Yes, the same problem that dragged me out of Puzzle Agent appeared again for me here - though this time, it's a slightly different situation. The game does reach the conclusion that you've been looking for, but bafflingly chooses to do it in a way that robs the player of the big moment that they've been waiting for. The final part of the game involves one testimony (solved by using the stupid Perceive mechanic again rather than by any feat of logic), and presenting a couple of items that turn out not to matter very much, because after about twenty minutes of the game running itself, it's revealed that as this was all a trial run for the new Jurist system, you've done enough to win anyway.
And for the post-conclusion, it decides to do something different again - for some reason it chooses to bring the player out of the courtroom to present them with a choice of "Guilty" or "Not Guilty" as the final decision of the game.

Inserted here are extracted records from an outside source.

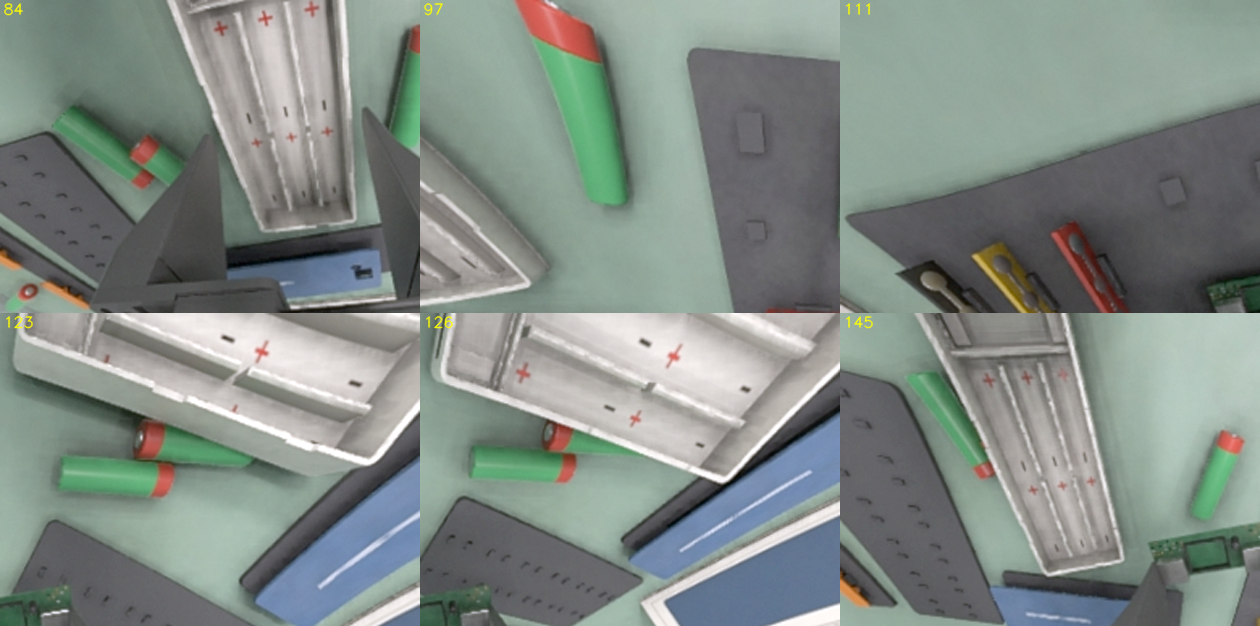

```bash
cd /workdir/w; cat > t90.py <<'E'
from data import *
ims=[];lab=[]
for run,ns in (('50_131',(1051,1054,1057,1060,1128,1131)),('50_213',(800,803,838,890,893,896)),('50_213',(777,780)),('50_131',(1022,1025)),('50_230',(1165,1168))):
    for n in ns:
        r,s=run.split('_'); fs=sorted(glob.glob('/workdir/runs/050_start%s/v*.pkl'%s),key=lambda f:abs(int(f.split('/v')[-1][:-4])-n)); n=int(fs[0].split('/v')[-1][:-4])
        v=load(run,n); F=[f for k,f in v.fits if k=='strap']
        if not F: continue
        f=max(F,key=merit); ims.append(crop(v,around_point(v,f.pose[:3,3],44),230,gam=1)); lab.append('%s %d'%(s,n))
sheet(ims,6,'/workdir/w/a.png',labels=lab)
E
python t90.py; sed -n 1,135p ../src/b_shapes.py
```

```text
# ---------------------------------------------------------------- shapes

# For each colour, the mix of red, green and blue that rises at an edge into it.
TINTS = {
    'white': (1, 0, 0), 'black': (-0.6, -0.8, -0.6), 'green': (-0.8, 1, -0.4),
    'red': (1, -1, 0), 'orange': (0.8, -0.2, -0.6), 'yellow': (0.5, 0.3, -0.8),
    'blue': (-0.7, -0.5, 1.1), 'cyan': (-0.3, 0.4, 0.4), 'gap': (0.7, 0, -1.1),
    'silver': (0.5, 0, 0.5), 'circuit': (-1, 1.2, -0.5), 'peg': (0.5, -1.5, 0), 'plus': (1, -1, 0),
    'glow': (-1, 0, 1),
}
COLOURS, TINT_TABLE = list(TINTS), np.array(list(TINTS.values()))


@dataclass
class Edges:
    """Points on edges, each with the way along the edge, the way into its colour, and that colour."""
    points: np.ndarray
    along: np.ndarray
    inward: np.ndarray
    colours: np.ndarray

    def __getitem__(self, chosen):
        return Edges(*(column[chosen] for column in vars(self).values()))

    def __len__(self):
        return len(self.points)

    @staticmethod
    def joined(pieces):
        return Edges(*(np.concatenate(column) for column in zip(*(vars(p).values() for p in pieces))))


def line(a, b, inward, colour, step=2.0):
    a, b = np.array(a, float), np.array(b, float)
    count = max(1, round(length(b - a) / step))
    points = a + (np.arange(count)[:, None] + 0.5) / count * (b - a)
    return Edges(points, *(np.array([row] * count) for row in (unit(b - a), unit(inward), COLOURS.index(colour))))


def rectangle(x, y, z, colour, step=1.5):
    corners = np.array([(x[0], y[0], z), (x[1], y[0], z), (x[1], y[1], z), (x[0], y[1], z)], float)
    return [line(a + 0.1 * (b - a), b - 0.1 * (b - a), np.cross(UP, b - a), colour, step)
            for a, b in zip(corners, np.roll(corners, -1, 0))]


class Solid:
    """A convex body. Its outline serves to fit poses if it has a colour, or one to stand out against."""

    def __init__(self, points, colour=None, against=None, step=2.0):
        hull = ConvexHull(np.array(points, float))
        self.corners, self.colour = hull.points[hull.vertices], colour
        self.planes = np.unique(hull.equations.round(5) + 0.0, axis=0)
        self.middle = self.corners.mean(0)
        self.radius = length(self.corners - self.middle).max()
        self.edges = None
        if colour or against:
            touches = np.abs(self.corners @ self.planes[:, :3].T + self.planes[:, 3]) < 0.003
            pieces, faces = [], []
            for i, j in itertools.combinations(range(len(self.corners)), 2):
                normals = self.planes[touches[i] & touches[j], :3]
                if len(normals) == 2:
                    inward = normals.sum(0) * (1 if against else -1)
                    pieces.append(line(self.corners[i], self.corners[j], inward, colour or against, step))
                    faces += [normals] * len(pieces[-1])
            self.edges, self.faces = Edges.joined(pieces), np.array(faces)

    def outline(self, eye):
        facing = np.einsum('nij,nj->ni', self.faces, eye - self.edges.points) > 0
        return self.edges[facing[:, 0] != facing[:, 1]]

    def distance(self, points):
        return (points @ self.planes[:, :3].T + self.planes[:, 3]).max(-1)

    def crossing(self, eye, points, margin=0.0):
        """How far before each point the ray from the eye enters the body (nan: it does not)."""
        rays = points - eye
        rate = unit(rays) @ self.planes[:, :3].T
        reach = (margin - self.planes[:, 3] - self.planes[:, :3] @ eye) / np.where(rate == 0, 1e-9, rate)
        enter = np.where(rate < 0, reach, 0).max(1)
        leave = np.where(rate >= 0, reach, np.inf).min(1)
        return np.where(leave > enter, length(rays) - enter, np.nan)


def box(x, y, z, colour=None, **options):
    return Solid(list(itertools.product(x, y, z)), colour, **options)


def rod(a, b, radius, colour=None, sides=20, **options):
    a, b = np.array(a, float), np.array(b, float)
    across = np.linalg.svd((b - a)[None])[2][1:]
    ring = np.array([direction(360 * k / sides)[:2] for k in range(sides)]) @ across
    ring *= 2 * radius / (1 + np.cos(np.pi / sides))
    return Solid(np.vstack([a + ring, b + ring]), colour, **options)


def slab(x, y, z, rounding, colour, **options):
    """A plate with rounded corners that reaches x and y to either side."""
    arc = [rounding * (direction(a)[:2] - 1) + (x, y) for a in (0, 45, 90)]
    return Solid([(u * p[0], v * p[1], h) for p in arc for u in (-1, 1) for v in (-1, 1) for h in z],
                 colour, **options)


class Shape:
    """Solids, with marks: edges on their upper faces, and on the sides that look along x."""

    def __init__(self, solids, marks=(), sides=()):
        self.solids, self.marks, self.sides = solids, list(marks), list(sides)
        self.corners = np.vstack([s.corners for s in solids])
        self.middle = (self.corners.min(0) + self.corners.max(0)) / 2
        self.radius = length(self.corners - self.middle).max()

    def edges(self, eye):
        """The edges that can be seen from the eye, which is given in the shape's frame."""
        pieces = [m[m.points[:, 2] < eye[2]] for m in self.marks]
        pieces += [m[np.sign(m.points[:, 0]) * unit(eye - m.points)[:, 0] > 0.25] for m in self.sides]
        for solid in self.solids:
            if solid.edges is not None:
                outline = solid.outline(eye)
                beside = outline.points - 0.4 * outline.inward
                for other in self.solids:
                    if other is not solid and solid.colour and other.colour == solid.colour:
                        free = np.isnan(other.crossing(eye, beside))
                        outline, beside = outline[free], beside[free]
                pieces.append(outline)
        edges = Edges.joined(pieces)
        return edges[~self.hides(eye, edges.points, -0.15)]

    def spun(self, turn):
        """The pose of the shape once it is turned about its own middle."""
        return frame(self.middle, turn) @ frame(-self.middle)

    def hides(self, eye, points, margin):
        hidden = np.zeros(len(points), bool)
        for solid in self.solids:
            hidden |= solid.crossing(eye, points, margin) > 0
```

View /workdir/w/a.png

It seems to be trying to evoke the decision near the end of Justice For All, but there's absolutely no moral ambiguity in it at all - they seemed to forget that making this situation interesting requires a dilemma, rather than giving you a direct choice between the thing that you've been striving to achieve all along and the thing that you've been trying to prevent. It seems to only exist so that if you choose the wrong one it can go "Well, that was a stupid thing to do, you've ruined everything you'd been working for, and the defendant died in hospital. You dickhead."
I liked the rest of the mysteries and up until that moment I was going to say that the game was nowhere near as bad as everybody says it was, but I've got more annoyed at that conclusion the more I think about it. It wants you to be as impressed with it as you were with the Phoenix Wright games, but this time, it really isn't as clever as it thinks it is.